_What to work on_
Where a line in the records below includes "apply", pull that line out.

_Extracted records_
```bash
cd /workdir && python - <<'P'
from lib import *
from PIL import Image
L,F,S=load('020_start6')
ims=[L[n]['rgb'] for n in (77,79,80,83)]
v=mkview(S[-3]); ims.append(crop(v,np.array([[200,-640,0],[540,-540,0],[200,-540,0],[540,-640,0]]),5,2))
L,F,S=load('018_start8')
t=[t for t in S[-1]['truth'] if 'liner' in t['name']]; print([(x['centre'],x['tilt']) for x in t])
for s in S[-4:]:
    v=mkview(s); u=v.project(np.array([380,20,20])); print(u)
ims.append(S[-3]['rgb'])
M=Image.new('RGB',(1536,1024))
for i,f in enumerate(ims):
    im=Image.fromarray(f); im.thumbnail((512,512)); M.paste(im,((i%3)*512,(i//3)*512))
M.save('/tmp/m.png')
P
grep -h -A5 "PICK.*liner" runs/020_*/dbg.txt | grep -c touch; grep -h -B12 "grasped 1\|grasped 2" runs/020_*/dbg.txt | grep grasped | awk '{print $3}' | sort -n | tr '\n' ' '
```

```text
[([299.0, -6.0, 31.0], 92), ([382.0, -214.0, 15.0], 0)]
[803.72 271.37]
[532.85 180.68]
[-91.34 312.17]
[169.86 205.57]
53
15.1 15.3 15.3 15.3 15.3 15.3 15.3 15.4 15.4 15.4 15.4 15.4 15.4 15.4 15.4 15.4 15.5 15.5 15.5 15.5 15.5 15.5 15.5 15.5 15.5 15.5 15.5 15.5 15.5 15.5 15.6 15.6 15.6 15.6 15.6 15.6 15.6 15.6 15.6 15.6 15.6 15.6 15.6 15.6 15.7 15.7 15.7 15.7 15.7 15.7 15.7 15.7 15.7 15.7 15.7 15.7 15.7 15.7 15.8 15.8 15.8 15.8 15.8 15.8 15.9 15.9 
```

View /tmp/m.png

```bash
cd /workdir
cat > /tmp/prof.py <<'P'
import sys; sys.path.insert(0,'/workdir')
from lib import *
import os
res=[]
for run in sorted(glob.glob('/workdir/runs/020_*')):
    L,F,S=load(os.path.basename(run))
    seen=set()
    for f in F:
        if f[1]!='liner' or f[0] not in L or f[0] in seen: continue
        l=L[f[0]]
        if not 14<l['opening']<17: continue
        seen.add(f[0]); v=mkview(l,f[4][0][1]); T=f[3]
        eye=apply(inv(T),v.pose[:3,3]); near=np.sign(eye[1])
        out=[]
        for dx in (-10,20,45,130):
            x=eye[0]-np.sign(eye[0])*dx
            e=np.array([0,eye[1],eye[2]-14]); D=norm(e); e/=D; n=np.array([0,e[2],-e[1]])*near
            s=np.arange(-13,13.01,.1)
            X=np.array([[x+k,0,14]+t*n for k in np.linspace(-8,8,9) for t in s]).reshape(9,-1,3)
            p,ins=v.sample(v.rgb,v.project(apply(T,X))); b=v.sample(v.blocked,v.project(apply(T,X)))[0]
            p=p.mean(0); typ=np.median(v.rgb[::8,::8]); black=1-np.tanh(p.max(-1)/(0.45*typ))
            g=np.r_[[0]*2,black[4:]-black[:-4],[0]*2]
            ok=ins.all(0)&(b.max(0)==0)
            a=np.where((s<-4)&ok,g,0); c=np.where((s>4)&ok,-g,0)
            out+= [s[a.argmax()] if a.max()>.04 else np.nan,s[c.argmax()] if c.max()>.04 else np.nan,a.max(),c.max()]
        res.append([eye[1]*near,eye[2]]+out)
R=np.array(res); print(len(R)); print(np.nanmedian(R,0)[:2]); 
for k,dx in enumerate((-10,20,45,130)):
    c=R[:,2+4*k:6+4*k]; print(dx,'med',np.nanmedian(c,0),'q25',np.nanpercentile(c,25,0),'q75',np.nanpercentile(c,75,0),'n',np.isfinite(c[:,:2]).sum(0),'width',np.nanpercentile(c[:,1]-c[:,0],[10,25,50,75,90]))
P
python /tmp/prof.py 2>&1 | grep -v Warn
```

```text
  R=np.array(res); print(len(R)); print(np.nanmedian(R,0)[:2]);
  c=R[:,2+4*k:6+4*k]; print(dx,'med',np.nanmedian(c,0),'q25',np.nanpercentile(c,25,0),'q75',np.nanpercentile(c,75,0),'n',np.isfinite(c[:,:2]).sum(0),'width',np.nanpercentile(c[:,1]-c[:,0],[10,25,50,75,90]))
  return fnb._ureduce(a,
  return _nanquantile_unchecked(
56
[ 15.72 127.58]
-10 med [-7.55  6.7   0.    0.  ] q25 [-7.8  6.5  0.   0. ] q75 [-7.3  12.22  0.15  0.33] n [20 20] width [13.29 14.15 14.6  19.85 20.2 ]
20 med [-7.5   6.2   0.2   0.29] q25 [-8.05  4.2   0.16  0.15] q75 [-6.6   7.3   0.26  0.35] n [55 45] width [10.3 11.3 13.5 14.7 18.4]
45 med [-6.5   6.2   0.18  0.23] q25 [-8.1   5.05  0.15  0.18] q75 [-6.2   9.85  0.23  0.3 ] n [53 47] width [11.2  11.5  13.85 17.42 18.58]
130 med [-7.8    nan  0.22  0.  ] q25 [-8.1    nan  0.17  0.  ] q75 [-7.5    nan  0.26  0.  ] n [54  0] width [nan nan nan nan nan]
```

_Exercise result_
        eye=apply(inv(T),v.pose[:3,3]); near=np.sign(eye[1])
            p,ins=v.sample(v.rgb,v.project(apply(T,X))); b=v.sample(v.blocked,v.project(apply(T,X)))[0]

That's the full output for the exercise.